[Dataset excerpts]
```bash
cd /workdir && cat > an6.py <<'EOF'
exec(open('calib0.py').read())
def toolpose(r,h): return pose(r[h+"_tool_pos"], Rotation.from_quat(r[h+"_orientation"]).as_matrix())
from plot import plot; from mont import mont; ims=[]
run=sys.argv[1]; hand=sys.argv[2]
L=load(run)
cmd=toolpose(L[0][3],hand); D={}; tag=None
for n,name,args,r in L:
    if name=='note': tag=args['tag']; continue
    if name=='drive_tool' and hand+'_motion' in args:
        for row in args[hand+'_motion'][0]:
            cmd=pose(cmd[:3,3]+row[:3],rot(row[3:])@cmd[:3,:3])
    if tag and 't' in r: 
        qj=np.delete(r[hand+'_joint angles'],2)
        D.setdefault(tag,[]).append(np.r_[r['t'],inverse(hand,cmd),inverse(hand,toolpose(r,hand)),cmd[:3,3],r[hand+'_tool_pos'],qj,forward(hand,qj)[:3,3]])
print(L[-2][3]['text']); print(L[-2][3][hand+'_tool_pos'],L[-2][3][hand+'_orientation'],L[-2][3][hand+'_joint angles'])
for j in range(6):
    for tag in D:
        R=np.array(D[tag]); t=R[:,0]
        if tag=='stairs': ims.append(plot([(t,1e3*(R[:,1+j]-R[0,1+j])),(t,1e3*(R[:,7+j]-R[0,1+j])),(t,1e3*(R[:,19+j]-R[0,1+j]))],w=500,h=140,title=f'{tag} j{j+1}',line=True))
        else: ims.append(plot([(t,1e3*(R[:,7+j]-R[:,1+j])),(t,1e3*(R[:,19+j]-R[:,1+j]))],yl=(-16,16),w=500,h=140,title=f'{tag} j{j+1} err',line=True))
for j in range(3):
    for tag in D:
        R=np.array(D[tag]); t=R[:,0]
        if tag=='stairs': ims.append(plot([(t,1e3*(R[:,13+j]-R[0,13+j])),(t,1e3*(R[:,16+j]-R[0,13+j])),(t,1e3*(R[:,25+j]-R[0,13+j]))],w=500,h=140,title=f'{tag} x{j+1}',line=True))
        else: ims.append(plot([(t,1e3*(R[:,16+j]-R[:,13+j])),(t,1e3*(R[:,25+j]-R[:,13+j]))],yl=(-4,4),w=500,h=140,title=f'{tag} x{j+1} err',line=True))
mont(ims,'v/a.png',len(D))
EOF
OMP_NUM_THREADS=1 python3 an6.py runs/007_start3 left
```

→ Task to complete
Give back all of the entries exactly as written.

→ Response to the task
```bash
cd /workdir && cat > an6.py <<'EOF'
exec(open('calib0.py').read())
def toolpose(r,h): return pose(r[h+"_tool_pos"], Rotation.from_quat(r[h+"_orientation"]).as_matrix())
from plot import plot; from mont import mont; ims=[]
run=sys.argv[1]; hand=sys.argv[2]
L=load(run)
cmd=toolpose(L[0][3],hand); D={}; tag=None
for n,name,args,r in L:
    if name=='note': tag=args['tag']; continue
    if name=='drive_tool' and hand+'_motion' in args:
        for row in args[hand+'_motion'][0]:
            cmd=pose(cmd[:3,3]+row[:3],rot(row[3:])@cmd[:3,:3])
    if tag and 't' in r: 
        qj=np.delete(r[hand+'_joint angles'],2)
        D.setdefault(tag,[]).append(np.r_[r['t'],inverse(hand,cmd),inverse(hand,toolpose(r,hand)),cmd[:3,3],r[hand+'_tool_pos'],qj,forward(hand,qj)[:3,3]])
print(L[-2][3]['text']); print(L[-2][3][hand+'_tool_pos'],L[-2][3][hand+'_orientation'],L[-2][3][hand+'_joint angles'])
for j in range(6):
    for tag in D:
        R=np.array(D[tag]); t=R[:,0]
        if tag=='stairs': ims.append(plot([(t,1e3*(R[:,1+j]-R[0,1+j])),(t,1e3*(R[:,7+j]-R[0,1+j])),(t,1e3*(R[:,19+j]-R[0,1+j]))],w=500,h=140,title=f'{tag} j{j+1}',line=True))
        else: ims.append(plot([(t,1e3*(R[:,7+j]-R[:,1+j])),(t,1e3*(R[:,19+j]-R[:,1+j]))],yl=(-16,16),w=500,h=140,title=f'{tag} j{j+1} err',line=True))
for j in range(3):
    for tag in D:
        R=np.array(D[tag]); t=R[:,0]
        if tag=='stairs': ims.append(plot([(t,1e3*(R[:,13+j]-R[0,13+j])),(t,1e3*(R[:,16+j]-R[0,13+j])),(t,1e3*(R[:,25+j]-R[0,13+j]))],w=500,h=140,title=f'{tag} x{j+1}',line=True))
        else: ims.append(plot([(t,1e3*(R[:,16+j]-R[:,13+j])),(t,1e3*(R[:,25+j]-R[:,13+j]))],yl=(-4,4),w=500,h=140,title=f'{tag} x{j+1} err',line=True))
mont(ims,'v/a.png',len(D))
EOF
OMP_NUM_THREADS=1 python3 an6.py runs/007_start3 left
```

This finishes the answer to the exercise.